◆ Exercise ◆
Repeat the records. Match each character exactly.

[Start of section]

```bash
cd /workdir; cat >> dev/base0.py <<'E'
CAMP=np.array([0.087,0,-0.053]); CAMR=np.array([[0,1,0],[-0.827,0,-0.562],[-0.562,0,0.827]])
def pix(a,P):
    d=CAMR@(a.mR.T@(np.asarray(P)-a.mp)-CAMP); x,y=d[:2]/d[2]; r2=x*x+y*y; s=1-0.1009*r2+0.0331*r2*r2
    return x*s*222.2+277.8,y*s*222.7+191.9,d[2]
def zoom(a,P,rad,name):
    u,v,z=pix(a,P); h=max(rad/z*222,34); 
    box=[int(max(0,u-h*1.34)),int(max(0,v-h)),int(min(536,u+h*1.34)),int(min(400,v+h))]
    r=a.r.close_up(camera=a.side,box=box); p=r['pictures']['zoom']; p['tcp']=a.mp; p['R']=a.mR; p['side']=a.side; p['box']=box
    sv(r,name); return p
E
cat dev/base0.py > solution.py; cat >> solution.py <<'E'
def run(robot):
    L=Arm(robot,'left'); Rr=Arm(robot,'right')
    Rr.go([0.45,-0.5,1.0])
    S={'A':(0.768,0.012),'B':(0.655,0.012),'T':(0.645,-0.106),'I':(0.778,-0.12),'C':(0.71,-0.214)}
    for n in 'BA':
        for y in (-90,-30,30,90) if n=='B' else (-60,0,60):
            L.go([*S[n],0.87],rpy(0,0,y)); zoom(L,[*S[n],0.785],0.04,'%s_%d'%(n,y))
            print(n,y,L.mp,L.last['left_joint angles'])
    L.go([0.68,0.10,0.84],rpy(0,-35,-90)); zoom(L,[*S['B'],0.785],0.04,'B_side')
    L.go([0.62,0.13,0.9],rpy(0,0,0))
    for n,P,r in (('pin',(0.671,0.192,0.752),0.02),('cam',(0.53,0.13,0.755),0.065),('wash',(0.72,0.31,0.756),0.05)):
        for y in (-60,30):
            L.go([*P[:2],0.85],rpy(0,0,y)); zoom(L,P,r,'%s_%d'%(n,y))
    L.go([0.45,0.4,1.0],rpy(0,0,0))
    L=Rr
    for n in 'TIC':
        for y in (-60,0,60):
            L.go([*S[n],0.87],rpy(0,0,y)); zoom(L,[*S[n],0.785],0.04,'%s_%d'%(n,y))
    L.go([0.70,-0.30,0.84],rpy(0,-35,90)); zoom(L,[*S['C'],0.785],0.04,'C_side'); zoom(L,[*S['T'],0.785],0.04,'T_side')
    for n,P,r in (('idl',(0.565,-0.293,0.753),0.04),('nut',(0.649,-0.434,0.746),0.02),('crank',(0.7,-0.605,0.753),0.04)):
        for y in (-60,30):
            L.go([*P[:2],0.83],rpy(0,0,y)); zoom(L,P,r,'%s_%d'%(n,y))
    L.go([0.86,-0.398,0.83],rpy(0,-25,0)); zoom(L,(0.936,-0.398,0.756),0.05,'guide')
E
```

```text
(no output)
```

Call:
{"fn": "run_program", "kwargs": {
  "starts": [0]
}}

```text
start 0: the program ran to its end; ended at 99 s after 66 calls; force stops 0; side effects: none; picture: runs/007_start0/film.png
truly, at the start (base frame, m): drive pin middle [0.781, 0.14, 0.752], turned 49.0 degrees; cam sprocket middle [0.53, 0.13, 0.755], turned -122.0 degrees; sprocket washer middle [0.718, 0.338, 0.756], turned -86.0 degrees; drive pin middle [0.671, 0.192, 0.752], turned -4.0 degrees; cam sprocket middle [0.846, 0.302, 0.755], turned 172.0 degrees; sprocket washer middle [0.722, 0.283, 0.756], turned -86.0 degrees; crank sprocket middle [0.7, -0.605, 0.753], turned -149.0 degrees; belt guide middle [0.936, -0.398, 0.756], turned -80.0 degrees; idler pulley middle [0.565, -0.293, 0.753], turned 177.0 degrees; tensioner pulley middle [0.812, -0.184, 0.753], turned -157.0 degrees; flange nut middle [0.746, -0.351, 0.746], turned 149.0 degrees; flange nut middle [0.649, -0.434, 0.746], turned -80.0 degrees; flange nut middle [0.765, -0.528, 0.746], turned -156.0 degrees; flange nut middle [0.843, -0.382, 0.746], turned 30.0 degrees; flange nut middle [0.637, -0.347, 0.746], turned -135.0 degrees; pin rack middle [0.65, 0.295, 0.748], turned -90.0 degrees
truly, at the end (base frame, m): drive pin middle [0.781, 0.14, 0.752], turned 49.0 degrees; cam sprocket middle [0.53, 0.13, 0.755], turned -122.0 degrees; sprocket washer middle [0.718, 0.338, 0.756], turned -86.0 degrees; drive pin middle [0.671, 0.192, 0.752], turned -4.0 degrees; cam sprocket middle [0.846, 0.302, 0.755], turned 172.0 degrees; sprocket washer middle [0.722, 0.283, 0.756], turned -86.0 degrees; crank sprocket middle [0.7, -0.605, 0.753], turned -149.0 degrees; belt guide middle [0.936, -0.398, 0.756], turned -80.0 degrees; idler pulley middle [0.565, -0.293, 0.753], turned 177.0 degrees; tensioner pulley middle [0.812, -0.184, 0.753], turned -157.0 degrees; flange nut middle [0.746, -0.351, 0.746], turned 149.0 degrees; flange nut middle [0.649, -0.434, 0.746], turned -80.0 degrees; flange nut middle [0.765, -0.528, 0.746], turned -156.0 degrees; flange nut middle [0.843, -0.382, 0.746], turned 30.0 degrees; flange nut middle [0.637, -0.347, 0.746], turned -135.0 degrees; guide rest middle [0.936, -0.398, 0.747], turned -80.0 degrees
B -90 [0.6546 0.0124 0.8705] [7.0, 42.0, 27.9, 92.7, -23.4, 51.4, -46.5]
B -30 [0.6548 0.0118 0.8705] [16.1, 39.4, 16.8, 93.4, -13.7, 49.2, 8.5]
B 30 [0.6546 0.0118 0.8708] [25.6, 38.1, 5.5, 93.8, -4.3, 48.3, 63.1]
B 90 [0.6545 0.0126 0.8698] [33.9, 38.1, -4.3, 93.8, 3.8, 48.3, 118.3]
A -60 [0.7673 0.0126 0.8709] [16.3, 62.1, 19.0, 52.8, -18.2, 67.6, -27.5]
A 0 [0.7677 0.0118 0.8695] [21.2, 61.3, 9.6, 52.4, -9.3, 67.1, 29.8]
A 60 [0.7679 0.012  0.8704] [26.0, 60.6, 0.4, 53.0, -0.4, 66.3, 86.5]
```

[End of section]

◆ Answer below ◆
```bash
cd /workdir; cat >> dev/base0.py <<'E'
CAMP=np.array([0.087,0,-0.053]); CAMR=np.array([[0,1,0],[-0.827,0,-0.562],[-0.562,0,0.827]])
def pix(a,P):
    d=CAMR@(a.mR.T@(np.asarray(P)-a.mp)-CAMP); x,y=d[:2]/d[2]; r2=x*x+y*y; s=1-0.1009*r2+0.0331*r2*r2
    return x*s*222.2+277.8,y*s*222.7+191.9,d[2]
def zoom(a,P,rad,name):
    u,v,z=pix(a,P); h=max(rad/z*222,34); 
    box=[int(max(0,u-h*1.34)),int(max(0,v-h)),int(min(536,u+h*1.34)),int(min(400,v+h))]
    r=a.r.close_up(camera=a.side,box=box); p=r['pictures']['zoom']; p['tcp']=a.mp; p['R']=a.mR; p['side']=a.side; p['box']=box
    sv(r,name); return p
E
cat dev/base0.py > solution.py; cat >> solution.py <<'E'
def run(robot):
    L=Arm(robot,'left'); Rr=Arm(robot,'right')
    Rr.go([0.45,-0.5,1.0])
    S={'A':(0.768,0.012),'B':(0.655,0.012),'T':(0.645,-0.106),'I':(0.778,-0.12),'C':(0.71,-0.214)}
    for n in 'BA':
        for y in (-90,-30,30,90) if n=='B' else (-60,0,60):
            L.go([*S[n],0.87],rpy(0,0,y)); zoom(L,[*S[n],0.785],0.04,'%s_%d'%(n,y))
            print(n,y,L.mp,L.last['left_joint angles'])
    L.go([0.68,0.10,0.84],rpy(0,-35,-90)); zoom(L,[*S['B'],0.785],0.04,'B_side')
    L.go([0.62,0.13,0.9],rpy(0,0,0))
    for n,P,r in (('pin',(0.671,0.192,0.752),0.02),('cam',(0.53,0.13,0.755),0.065),('wash',(0.72,0.31,0.756),0.05)):
        for y in (-60,30):
            L.go([*P[:2],0.85],rpy(0,0,y)); zoom(L,P,r,'%s_%d'%(n,y))
    L.go([0.45,0.4,1.0],rpy(0,0,0))
    L=Rr
    for n in 'TIC':
        for y in (-60,0,60):
            L.go([*S[n],0.87],rpy(0,0,y)); zoom(L,[*S[n],0.785],0.04,'%s_%d'%(n,y))
    L.go([0.70,-0.30,0.84],rpy(0,-35,90)); zoom(L,[*S['C'],0.785],0.04,'C_side'); zoom(L,[*S['T'],0.785],0.04,'T_side')
    for n,P,r in (('idl',(0.565,-0.293,0.753),0.04),('nut',(0.649,-0.434,0.746),0.02),('crank',(0.7,-0.605,0.753),0.04)):
        for y in (-60,30):
            L.go([*P[:2],0.83],rpy(0,0,y)); zoom(L,P,r,'%s_%d'%(n,y))
    L.go([0.86,-0.398,0.83],rpy(0,-25,0)); zoom(L,(0.936,-0.398,0.756),0.05,'guide')
E
```

```text
(no output)
```

Call:
{"fn": "run_program", "kwargs": {
  "starts": [0]
}}

```text
start 0: the program ran to its end; ended at 99 s after 66 calls; force stops 0; side effects: none; picture: runs/007_start0/film.png
truly, at the start (base frame, m): drive pin middle [0.781, 0.14, 0.752], turned 49.0 degrees; cam sprocket middle [0.53, 0.13, 0.755], turned -122.0 degrees; sprocket washer middle [0.718, 0.338, 0.756], turned -86.0 degrees; drive pin middle [0.671, 0.192, 0.752], turned -4.0 degrees; cam sprocket middle [0.846, 0.302, 0.755], turned 172.0 degrees; sprocket washer middle [0.722, 0.283, 0.756], turned -86.0 degrees; crank sprocket middle [0.7, -0.605, 0.753], turned -149.0 degrees; belt guide middle [0.936, -0.398, 0.756], turned -80.0 degrees; idler pulley middle [0.565, -0.293, 0.753], turned 177.0 degrees; tensioner pulley middle [0.812, -0.184, 0.753], turned -157.0 degrees; flange nut middle [0.746, -0.351, 0.746], turned 149.0 degrees; flange nut middle [0.649, -0.434, 0.746], turned -80.0 degrees; flange nut middle [0.765, -0.528, 0.746], turned -156.0 degrees; flange nut middle [0.843, -0.382, 0.746], turned 30.0 degrees; flange nut middle [0.637, -0.347, 0.746], turned -135.0 degrees; pin rack middle [0.65, 0.295, 0.748], turned -90.0 degrees
truly, at the end (base frame, m): drive pin middle [0.781, 0.14, 0.752], turned 49.0 degrees; cam sprocket middle [0.53, 0.13, 0.755], turned -122.0 degrees; sprocket washer middle [0.718, 0.338, 0.756], turned -86.0 degrees; drive pin middle [0.671, 0.192, 0.752], turned -4.0 degrees; cam sprocket middle [0.846, 0.302, 0.755], turned 172.0 degrees; sprocket washer middle [0.722, 0.283, 0.756], turned -86.0 degrees; crank sprocket middle [0.7, -0.605, 0.753], turned -149.0 degrees; belt guide middle [0.936, -0.398, 0.756], turned -80.0 degrees; idler pulley middle [0.565, -0.293, 0.753], turned 177.0 degrees; tensioner pulley middle [0.812, -0.184, 0.753], turned -157.0 degrees; flange nut middle [0.746, -0.351, 0.746], turned 149.0 degrees; flange nut middle [0.649, -0.434, 0.746], turned -80.0 degrees; flange nut middle [0.765, -0.528, 0.746], turned -156.0 degrees; flange nut middle [0.843, -0.382, 0.746], turned 30.0 degrees; flange nut middle [0.637, -0.347, 0.746], turned -135.0 degrees; guide rest middle [0.936, -0.398, 0.747], turned -80.0 degrees
B -90 [0.6546 0.0124 0.8705] [7.0, 42.0, 27.9, 92.7, -23.4, 51.4, -46.5]
B -30 [0.6548 0.0118 0.8705] [16.1, 39.4, 16.8, 93.4, -13.7, 49.2, 8.5]
B 30 [0.6546 0.0118 0.8708] [25.6, 38.1, 5.5, 93.8, -4.3, 48.3, 63.1]
B 90 [0.6545 0.0126 0.8698] [33.9, 38.1, -4.3, 93.8, 3.8, 48.3, 118.3]
A -60 [0.7673 0.0126 0.8709] [16.3, 62.1, 19.0, 52.8, -18.2, 67.6, -27.5]
A 0 [0.7677 0.0118 0.8695] [21.2, 61.3, 9.6, 52.4, -9.3, 67.1, 29.8]
A 60 [0.7679 0.012  0.8704] [26.0, 60.6, 0.4, 53.0, -0.4, 66.3, 86.5]
```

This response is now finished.